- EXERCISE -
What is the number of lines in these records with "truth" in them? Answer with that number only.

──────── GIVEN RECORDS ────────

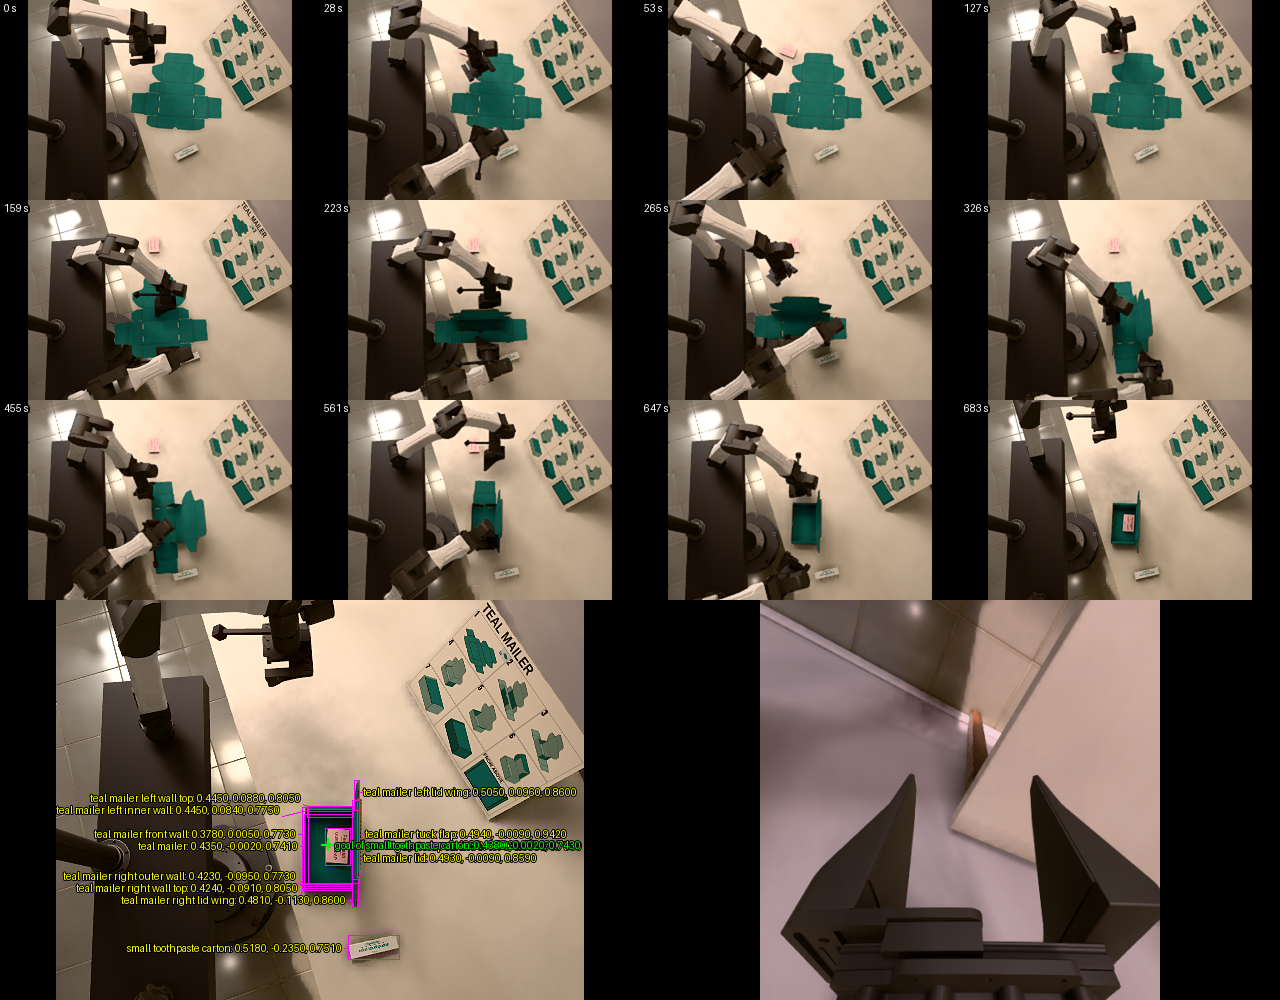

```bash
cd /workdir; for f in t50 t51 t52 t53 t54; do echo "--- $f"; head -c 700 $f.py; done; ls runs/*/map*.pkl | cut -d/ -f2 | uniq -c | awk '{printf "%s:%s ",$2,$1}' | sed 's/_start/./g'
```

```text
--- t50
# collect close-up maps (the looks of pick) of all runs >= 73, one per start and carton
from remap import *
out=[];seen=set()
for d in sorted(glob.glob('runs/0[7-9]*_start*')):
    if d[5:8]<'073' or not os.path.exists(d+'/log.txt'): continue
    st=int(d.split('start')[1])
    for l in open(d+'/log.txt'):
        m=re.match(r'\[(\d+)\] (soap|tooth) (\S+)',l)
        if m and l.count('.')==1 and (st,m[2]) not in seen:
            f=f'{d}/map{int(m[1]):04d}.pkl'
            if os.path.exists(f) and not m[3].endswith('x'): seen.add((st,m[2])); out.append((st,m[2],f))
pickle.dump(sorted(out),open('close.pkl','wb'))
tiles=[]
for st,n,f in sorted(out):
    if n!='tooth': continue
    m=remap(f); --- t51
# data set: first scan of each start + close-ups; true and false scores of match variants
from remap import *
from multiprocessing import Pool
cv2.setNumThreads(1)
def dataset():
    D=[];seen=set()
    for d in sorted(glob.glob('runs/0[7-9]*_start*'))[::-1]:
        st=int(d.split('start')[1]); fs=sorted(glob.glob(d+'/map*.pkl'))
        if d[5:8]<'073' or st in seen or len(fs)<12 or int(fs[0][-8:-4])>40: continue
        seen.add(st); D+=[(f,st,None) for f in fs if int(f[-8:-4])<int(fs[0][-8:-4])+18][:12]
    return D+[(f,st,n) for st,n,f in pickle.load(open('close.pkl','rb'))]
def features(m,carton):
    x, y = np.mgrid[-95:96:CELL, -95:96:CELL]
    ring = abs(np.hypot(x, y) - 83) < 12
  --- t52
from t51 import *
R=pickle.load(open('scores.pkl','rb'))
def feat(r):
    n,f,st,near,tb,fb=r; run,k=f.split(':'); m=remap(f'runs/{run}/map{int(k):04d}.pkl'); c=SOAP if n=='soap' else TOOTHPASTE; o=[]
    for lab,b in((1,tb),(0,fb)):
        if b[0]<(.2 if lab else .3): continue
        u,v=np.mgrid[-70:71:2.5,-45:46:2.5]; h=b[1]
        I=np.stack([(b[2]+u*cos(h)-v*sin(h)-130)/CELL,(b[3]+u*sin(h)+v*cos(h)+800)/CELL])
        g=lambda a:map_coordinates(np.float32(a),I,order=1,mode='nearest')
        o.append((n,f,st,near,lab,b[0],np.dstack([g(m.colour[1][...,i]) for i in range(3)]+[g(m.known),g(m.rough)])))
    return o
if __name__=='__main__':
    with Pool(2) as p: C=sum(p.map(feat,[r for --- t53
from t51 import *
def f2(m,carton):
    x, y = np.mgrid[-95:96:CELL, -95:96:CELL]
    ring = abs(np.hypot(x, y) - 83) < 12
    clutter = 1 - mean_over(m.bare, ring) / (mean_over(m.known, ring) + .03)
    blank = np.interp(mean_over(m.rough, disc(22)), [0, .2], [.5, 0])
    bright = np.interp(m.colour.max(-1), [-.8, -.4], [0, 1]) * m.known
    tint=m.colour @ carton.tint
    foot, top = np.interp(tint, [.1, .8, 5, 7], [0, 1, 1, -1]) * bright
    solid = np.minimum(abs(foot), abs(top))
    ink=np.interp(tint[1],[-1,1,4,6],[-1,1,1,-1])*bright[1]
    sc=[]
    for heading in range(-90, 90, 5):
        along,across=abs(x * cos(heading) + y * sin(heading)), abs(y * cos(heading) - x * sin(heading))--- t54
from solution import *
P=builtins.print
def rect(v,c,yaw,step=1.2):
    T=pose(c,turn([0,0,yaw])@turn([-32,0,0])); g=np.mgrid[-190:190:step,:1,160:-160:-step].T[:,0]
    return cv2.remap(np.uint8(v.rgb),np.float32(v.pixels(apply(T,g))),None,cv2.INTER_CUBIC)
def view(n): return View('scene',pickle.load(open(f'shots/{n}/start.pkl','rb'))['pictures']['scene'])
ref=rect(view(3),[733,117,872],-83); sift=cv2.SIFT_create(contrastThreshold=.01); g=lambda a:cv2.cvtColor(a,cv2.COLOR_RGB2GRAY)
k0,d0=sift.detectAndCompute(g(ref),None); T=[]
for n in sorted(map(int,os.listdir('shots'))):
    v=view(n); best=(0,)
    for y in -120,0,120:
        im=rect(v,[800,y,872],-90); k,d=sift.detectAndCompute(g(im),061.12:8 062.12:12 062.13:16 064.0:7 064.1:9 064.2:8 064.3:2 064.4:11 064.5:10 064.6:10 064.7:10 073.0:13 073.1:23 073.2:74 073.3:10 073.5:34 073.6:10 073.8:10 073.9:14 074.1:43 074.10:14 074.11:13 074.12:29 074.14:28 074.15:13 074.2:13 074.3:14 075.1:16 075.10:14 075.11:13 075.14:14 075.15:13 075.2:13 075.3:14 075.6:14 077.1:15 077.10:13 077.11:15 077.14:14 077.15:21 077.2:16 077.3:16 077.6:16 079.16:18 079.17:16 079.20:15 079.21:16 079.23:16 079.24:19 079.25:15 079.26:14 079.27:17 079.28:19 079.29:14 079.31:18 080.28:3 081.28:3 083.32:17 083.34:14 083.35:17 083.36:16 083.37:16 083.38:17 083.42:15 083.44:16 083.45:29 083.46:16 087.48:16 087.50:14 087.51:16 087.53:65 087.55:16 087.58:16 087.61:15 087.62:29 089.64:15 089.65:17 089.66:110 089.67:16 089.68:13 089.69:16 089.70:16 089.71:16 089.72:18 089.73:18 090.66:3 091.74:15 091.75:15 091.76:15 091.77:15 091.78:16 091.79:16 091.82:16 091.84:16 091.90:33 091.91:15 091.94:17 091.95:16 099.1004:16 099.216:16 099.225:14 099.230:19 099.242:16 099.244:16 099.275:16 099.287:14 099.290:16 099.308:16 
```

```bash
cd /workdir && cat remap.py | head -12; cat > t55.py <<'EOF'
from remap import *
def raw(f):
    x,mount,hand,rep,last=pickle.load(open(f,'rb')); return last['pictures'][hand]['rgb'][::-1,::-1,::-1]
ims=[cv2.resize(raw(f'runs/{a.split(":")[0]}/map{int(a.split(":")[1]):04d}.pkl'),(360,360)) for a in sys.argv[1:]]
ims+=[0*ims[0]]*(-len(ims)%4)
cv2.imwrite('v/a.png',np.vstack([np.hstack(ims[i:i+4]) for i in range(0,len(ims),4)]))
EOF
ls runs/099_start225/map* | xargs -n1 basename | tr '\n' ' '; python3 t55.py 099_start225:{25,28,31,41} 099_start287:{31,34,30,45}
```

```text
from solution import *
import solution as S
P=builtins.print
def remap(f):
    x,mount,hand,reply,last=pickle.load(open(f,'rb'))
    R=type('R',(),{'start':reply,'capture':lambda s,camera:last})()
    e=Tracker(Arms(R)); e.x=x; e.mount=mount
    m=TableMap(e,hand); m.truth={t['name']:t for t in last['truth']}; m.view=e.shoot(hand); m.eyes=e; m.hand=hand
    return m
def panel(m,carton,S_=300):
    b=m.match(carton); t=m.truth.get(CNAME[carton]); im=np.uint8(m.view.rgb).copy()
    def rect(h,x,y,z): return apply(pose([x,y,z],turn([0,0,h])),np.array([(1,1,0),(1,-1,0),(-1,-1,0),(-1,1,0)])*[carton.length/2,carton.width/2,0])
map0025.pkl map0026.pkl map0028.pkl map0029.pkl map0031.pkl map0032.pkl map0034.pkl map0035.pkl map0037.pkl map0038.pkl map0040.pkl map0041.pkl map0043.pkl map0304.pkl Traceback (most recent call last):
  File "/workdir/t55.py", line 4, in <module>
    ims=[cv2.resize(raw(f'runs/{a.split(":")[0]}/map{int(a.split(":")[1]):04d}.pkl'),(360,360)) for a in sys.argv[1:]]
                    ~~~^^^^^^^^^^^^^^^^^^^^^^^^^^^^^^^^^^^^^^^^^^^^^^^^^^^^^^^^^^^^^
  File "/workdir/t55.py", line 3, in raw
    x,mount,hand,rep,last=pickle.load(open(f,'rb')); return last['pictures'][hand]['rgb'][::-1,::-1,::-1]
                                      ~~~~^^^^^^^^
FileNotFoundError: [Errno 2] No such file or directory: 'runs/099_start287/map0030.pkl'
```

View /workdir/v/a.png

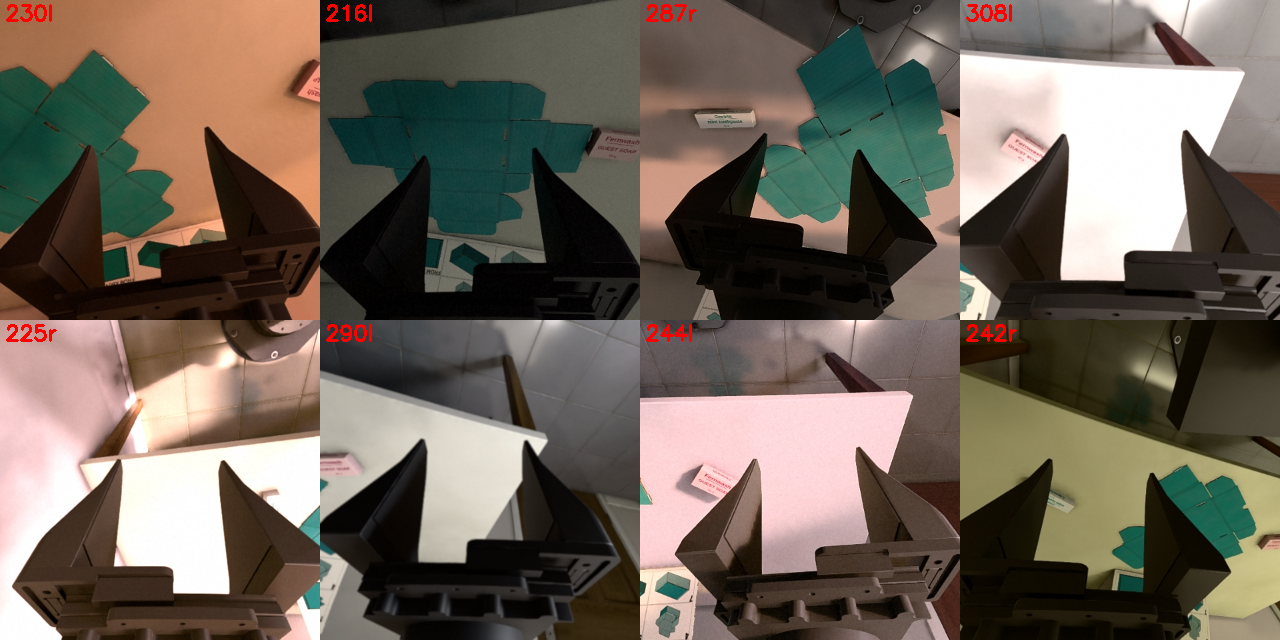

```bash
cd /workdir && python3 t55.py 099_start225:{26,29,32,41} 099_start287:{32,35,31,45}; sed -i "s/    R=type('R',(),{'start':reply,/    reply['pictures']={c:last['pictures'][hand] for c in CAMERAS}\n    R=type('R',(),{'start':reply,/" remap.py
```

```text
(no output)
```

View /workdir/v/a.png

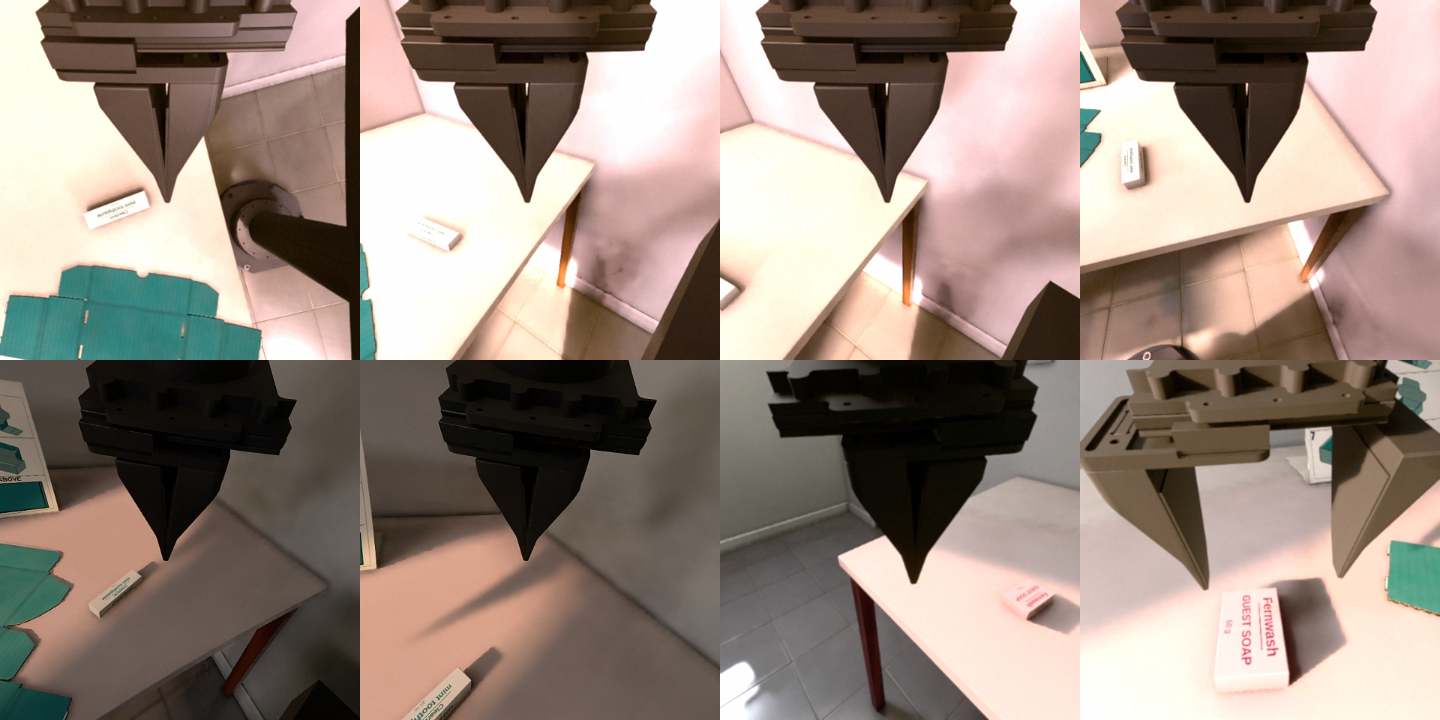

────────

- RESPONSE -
2